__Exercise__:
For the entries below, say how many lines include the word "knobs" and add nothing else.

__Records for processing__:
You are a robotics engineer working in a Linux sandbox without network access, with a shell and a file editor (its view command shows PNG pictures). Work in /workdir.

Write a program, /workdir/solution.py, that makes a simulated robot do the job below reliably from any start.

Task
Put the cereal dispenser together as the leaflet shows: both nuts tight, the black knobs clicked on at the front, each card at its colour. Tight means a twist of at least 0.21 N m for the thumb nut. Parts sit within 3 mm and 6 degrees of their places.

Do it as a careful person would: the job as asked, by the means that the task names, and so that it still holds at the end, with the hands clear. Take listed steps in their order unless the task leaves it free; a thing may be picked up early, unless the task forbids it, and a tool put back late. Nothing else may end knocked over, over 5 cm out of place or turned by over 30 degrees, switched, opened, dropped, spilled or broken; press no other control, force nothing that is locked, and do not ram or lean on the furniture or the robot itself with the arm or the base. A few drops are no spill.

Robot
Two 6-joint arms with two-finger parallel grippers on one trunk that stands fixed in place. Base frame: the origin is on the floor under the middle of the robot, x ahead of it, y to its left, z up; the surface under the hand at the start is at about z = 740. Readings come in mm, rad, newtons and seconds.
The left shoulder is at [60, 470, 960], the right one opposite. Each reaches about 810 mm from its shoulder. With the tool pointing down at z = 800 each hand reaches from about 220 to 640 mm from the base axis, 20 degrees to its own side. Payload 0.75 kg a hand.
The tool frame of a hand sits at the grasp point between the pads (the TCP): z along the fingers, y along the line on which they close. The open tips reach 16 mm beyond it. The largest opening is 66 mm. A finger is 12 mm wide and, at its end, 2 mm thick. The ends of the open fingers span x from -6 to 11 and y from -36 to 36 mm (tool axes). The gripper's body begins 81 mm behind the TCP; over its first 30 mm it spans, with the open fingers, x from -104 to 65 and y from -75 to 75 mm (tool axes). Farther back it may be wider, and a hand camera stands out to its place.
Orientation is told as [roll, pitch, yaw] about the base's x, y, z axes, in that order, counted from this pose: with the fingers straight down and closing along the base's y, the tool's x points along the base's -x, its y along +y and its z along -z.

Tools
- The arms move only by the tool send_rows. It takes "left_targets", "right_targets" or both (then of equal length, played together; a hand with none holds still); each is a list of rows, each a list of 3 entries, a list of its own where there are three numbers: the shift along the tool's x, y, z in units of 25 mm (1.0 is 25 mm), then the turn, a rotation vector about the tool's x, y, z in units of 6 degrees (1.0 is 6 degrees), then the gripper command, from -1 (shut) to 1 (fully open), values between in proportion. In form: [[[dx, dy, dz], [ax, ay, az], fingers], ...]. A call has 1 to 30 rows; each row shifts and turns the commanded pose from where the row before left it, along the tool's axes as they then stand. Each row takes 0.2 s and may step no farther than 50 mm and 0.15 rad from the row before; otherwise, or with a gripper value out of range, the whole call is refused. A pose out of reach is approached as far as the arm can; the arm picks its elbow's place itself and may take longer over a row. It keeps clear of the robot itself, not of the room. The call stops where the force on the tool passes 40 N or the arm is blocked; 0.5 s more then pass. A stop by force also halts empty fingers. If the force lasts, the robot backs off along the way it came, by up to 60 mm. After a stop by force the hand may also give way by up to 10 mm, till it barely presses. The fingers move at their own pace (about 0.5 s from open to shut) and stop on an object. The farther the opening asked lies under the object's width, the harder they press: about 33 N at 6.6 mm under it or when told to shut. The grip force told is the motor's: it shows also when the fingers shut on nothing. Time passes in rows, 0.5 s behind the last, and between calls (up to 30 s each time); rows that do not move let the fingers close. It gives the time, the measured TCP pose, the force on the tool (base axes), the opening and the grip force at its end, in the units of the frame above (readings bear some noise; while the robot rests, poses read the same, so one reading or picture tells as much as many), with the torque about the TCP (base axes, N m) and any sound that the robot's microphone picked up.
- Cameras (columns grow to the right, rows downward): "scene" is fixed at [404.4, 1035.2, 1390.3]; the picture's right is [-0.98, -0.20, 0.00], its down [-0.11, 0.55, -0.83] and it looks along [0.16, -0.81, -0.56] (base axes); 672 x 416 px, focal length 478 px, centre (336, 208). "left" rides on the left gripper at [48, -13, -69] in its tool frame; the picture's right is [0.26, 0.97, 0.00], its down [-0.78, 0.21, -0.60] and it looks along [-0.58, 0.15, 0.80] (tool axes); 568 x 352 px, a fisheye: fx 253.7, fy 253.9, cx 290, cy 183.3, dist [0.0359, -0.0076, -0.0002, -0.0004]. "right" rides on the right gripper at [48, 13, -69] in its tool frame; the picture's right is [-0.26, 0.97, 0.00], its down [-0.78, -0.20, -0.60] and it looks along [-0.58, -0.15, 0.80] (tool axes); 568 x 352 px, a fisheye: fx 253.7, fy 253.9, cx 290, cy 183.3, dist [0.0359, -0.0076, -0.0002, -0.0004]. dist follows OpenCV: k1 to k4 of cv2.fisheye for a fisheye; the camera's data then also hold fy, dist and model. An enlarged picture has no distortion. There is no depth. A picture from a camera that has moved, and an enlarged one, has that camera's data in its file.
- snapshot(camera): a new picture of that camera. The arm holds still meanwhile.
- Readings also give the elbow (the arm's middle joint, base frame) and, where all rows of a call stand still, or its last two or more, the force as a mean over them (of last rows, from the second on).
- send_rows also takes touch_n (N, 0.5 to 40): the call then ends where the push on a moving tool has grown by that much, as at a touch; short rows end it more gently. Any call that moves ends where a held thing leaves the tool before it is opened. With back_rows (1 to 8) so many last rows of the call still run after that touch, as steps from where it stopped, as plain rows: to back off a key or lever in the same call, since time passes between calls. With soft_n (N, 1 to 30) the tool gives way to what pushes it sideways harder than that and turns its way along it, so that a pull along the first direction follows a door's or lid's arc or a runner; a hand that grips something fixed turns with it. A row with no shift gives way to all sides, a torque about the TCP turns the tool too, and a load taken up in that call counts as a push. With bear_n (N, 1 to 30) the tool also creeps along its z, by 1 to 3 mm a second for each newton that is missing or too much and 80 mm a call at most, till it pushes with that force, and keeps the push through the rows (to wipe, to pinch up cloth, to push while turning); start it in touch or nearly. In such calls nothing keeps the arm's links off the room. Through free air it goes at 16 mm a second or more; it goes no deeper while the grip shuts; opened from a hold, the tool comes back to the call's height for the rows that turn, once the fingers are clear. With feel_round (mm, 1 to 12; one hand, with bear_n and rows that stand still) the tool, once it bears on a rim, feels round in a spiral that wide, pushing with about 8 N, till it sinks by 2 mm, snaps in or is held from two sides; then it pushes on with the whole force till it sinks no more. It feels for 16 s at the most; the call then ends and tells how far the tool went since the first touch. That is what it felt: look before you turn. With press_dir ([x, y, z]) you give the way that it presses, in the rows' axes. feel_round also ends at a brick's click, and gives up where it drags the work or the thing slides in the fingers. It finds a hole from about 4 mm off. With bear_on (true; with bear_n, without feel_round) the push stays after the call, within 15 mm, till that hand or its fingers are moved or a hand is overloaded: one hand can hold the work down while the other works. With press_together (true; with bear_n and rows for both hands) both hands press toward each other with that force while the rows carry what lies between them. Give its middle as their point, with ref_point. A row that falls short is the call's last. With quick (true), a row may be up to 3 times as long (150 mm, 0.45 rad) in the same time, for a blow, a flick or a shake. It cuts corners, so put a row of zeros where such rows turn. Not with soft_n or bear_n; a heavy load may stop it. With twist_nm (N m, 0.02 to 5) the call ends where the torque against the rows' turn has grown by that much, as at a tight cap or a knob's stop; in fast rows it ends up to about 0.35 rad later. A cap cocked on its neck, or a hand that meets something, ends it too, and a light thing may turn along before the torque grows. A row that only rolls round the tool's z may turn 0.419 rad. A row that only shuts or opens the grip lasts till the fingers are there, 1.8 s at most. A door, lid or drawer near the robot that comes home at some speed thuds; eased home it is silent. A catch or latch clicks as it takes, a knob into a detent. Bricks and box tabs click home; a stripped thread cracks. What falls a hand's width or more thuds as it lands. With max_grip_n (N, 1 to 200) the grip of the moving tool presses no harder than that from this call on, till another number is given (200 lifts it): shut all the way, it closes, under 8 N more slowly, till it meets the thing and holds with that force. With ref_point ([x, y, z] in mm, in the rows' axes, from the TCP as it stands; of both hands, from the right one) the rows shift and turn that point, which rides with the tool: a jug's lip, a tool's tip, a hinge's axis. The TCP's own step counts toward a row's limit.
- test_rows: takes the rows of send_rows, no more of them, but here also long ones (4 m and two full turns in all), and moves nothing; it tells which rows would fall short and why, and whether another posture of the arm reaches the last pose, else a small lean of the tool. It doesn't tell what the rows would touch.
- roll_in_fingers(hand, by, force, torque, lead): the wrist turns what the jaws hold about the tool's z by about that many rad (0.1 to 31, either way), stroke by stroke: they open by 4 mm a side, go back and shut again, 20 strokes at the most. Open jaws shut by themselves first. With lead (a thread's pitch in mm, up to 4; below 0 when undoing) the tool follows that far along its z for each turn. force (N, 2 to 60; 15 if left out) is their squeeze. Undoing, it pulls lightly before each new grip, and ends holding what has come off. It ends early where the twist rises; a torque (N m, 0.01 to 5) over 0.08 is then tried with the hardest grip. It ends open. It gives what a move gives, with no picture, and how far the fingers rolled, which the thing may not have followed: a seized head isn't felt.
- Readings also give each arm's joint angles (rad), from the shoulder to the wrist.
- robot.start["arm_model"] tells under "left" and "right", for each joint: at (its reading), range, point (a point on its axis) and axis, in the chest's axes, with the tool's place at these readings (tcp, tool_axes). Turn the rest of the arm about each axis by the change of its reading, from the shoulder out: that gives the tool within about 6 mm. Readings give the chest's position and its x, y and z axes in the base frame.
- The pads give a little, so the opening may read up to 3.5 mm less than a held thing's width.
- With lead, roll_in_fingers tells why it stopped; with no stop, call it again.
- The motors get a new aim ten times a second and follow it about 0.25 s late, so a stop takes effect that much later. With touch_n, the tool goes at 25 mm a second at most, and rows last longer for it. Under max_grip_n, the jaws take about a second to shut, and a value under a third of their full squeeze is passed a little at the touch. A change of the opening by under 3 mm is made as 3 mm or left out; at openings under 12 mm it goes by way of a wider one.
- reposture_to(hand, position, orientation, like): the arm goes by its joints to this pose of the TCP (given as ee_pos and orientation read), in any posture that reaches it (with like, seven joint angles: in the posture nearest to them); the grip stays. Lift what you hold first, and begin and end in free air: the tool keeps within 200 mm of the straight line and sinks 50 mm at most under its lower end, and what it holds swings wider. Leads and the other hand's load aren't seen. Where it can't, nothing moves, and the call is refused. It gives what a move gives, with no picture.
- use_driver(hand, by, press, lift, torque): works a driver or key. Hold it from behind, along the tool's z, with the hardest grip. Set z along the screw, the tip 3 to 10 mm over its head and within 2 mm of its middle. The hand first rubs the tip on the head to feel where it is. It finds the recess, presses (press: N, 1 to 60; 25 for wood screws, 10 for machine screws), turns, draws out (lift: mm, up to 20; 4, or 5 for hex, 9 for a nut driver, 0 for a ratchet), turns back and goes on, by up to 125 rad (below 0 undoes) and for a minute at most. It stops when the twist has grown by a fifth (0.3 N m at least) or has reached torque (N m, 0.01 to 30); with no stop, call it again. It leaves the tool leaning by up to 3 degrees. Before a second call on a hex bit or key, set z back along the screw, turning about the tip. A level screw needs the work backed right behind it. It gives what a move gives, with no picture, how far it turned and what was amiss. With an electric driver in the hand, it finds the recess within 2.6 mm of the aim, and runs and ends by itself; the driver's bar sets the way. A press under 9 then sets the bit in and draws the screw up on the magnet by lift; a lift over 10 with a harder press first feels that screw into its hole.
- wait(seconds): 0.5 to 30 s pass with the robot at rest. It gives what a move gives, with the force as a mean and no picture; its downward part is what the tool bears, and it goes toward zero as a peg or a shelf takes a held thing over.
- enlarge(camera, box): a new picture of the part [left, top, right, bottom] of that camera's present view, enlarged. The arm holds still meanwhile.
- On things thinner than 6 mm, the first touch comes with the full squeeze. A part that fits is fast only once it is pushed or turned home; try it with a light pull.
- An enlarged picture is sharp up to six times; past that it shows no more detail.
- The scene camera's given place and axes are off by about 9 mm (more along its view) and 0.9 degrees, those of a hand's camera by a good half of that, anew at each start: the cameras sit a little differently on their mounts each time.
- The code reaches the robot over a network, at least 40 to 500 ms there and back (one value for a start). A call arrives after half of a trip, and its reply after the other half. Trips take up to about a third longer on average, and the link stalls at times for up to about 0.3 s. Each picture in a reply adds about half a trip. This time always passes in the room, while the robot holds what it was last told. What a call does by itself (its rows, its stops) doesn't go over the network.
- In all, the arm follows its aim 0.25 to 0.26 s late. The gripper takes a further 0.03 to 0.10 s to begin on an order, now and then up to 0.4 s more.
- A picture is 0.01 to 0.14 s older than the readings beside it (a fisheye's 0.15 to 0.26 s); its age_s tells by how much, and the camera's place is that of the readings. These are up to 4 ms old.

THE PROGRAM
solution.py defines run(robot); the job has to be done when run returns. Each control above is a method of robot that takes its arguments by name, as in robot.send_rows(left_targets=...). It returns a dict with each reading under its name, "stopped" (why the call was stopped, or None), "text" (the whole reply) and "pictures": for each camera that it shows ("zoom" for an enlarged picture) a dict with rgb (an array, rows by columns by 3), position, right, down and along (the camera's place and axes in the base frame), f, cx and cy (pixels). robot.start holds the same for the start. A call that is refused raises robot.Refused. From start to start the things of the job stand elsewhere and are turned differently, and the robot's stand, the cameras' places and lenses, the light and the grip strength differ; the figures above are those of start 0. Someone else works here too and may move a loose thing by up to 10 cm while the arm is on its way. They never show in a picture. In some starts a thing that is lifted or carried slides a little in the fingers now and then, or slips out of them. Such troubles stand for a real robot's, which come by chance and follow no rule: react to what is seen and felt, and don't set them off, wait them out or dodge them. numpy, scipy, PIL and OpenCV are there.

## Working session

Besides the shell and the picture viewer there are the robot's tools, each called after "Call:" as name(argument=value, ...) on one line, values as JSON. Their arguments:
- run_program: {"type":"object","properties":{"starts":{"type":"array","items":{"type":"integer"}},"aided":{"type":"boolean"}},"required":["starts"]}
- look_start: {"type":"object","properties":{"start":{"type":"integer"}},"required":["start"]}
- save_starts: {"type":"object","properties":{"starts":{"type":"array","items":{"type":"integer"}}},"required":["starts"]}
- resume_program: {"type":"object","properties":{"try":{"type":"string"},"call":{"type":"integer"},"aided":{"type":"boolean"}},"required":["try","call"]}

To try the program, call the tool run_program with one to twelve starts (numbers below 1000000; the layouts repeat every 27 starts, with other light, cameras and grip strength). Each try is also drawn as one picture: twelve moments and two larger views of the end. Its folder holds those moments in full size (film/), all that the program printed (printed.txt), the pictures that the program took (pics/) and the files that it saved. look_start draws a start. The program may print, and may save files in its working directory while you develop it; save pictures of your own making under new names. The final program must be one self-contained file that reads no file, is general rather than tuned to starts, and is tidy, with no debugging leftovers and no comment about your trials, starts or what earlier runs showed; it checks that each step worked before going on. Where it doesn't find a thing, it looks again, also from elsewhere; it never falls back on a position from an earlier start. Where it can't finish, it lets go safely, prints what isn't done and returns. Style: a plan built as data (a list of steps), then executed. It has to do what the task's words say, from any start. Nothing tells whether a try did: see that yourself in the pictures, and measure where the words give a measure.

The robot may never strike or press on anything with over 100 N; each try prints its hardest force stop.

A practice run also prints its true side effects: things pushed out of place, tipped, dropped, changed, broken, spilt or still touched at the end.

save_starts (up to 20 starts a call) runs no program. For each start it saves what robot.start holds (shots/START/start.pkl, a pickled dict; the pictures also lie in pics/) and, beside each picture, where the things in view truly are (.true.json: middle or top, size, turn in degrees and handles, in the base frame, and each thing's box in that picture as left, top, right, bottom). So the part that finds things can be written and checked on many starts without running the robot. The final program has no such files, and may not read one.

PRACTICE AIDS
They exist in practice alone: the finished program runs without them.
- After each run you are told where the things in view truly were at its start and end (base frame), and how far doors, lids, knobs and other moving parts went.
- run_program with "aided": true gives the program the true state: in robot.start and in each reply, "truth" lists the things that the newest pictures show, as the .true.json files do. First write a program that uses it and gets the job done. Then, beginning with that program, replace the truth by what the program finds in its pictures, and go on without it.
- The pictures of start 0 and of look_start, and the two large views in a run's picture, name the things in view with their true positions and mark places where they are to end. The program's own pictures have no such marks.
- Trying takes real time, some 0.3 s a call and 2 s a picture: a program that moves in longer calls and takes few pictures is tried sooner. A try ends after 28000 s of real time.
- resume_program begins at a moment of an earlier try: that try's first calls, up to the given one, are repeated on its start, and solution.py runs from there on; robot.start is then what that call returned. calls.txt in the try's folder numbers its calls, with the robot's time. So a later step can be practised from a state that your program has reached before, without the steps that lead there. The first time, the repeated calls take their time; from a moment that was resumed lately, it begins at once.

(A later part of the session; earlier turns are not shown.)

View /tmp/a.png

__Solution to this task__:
2